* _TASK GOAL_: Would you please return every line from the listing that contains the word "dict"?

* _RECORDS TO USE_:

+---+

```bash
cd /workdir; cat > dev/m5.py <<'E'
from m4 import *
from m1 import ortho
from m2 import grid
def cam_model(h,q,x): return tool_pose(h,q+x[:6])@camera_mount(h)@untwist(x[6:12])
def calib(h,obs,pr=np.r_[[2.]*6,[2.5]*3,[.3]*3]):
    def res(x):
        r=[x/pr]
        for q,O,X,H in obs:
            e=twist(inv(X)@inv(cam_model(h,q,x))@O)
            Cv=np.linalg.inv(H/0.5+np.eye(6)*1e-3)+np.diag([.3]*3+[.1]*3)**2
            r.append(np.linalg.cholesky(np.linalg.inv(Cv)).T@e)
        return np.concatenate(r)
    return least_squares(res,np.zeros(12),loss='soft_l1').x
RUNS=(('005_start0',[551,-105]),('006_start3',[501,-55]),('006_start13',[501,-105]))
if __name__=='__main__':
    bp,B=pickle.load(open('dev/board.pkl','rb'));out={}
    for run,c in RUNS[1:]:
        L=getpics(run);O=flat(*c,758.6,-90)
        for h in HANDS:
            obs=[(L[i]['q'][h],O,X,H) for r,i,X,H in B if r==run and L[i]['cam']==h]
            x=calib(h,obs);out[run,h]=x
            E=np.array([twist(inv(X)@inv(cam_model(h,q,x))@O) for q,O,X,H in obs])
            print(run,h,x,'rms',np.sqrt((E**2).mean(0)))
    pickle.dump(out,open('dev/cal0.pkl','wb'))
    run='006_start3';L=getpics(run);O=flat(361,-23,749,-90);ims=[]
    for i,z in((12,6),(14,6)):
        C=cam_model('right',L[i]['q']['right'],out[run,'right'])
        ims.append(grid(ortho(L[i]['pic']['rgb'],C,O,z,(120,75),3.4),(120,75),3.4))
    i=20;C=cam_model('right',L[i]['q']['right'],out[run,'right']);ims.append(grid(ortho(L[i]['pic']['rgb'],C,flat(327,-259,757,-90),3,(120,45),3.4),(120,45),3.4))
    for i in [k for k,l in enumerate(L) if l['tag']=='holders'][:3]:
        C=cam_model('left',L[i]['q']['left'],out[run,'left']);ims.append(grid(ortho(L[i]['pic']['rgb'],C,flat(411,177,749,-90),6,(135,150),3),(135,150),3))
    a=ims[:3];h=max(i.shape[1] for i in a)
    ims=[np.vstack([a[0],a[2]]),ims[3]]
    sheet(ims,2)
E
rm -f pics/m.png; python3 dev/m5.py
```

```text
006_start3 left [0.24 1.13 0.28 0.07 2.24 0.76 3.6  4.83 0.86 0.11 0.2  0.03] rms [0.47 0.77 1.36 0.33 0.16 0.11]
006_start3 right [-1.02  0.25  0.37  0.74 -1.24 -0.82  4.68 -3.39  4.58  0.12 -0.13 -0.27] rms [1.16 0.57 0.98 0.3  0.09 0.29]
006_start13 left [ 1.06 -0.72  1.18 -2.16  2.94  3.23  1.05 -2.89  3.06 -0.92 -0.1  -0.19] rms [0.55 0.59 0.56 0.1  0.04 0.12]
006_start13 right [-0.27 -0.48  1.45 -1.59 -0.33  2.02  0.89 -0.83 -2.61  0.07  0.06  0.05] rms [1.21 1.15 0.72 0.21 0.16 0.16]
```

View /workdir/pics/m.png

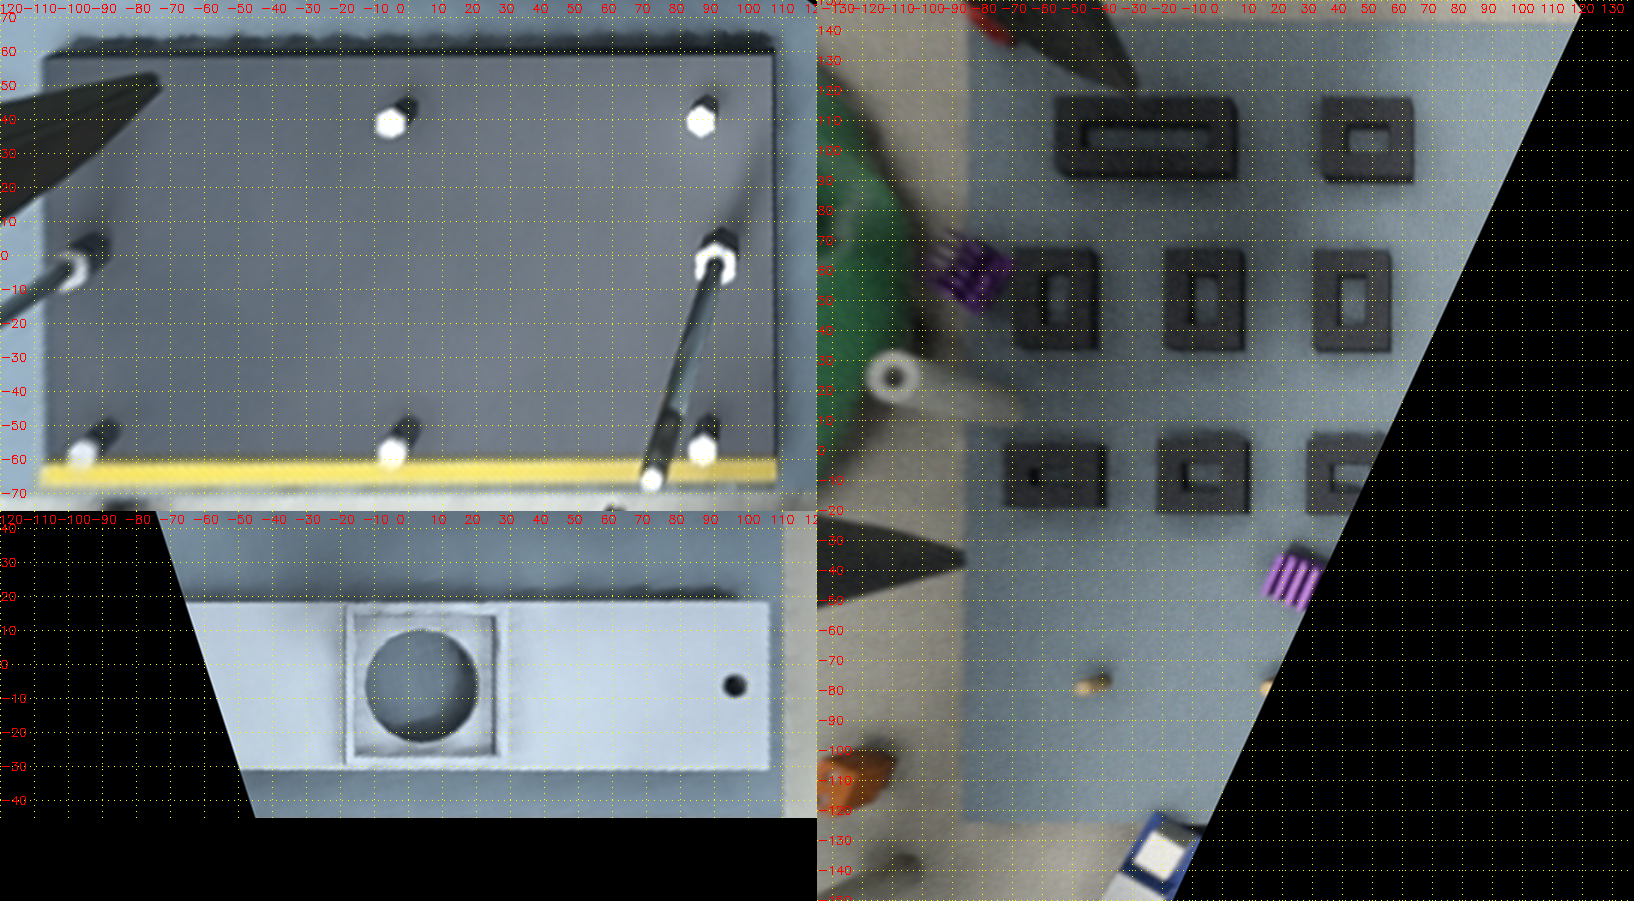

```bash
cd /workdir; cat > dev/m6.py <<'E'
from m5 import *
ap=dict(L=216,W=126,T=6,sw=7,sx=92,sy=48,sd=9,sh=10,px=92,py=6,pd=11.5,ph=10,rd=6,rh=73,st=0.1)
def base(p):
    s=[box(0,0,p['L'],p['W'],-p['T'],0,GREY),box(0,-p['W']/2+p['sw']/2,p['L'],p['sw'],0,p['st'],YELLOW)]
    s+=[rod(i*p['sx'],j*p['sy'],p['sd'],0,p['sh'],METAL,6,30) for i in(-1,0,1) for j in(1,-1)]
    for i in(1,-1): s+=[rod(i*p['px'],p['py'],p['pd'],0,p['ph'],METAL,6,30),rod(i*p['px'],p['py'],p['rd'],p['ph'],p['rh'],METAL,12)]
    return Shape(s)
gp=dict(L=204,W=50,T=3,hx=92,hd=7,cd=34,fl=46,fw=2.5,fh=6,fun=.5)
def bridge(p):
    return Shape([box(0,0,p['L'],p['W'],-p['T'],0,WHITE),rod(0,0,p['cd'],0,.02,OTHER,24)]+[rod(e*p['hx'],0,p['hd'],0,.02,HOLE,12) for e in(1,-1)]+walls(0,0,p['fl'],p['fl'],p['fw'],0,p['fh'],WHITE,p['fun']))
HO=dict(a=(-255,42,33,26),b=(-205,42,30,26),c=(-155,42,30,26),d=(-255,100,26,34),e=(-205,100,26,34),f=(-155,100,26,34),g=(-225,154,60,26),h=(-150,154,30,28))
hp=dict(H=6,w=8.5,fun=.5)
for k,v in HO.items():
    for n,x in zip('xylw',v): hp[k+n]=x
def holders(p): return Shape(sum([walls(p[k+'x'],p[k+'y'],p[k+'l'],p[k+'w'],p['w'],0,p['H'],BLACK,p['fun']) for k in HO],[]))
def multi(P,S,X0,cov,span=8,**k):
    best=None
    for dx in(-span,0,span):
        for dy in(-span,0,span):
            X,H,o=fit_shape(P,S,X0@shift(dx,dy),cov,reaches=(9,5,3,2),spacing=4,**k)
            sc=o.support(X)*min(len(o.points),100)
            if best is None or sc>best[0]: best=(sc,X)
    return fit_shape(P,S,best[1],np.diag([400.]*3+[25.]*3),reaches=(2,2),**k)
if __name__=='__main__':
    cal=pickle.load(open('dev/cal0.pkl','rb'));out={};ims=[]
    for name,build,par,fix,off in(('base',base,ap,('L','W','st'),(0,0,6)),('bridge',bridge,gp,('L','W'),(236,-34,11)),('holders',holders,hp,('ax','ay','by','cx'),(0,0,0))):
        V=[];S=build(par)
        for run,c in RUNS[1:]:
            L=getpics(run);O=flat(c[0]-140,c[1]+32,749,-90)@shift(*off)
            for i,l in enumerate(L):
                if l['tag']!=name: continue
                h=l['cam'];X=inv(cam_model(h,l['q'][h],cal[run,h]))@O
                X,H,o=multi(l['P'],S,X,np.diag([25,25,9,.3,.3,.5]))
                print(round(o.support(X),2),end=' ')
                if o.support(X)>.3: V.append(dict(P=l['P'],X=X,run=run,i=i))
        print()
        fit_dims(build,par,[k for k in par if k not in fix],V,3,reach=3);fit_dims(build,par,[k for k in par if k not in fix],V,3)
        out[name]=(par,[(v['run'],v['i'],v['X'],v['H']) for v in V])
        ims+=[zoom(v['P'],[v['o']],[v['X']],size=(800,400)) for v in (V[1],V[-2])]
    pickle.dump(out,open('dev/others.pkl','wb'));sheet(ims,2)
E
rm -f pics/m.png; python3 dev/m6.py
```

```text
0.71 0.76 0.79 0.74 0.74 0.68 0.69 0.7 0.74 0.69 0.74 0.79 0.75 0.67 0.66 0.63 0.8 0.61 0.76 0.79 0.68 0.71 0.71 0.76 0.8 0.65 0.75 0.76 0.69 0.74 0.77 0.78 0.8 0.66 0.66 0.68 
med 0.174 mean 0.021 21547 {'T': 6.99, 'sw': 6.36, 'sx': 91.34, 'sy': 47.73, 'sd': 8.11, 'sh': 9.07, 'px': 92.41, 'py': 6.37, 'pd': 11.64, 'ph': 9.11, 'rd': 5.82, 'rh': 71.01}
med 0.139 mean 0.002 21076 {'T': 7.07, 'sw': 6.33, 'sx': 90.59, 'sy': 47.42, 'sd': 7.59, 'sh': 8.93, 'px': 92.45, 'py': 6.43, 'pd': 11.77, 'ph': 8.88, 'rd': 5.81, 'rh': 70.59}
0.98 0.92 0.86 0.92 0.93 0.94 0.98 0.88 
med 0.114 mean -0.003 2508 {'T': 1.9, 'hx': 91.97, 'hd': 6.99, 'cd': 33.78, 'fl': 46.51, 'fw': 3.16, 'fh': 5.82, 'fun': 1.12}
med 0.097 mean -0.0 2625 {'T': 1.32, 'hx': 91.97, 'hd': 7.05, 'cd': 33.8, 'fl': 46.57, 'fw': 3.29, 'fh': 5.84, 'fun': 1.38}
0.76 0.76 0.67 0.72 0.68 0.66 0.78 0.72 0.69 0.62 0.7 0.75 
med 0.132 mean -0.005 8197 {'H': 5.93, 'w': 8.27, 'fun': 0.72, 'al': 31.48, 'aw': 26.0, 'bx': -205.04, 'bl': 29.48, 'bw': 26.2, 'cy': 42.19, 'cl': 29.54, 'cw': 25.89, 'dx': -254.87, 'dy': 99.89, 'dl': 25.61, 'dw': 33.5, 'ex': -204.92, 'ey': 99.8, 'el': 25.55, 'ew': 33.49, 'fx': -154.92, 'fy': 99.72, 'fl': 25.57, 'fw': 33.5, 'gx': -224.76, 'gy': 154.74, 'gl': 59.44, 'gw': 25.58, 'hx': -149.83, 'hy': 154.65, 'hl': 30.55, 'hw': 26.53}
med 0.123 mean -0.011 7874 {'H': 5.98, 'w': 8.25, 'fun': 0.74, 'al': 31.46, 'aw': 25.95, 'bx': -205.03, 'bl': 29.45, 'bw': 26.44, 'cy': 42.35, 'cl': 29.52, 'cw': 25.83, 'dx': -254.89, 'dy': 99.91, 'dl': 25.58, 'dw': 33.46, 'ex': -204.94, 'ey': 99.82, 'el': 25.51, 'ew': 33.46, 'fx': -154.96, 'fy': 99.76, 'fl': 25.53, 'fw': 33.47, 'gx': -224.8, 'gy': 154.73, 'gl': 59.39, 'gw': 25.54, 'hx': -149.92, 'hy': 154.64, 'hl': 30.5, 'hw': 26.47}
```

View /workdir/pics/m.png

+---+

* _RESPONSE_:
ap=dict(L=216,W=126,T=6,sw=7,sx=92,sy=48,sd=9,sh=10,px=92,py=6,pd=11.5,ph=10,rd=6,rh=73,st=0.1)
gp=dict(L=204,W=50,T=3,hx=92,hd=7,cd=34,fl=46,fw=2.5,fh=6,fun=.5)
HO=dict(a=(-255,42,33,26),b=(-205,42,30,26),c=(-155,42,30,26),d=(-255,100,26,34),e=(-205,100,26,34),f=(-155,100,26,34),g=(-225,154,60,26),h=(-150,154,30,28))
hp=dict(H=6,w=8.5,fun=.5)
                if o.support(X)>.3: V.append(dict(P=l['P'],X=X,run=run,i=i))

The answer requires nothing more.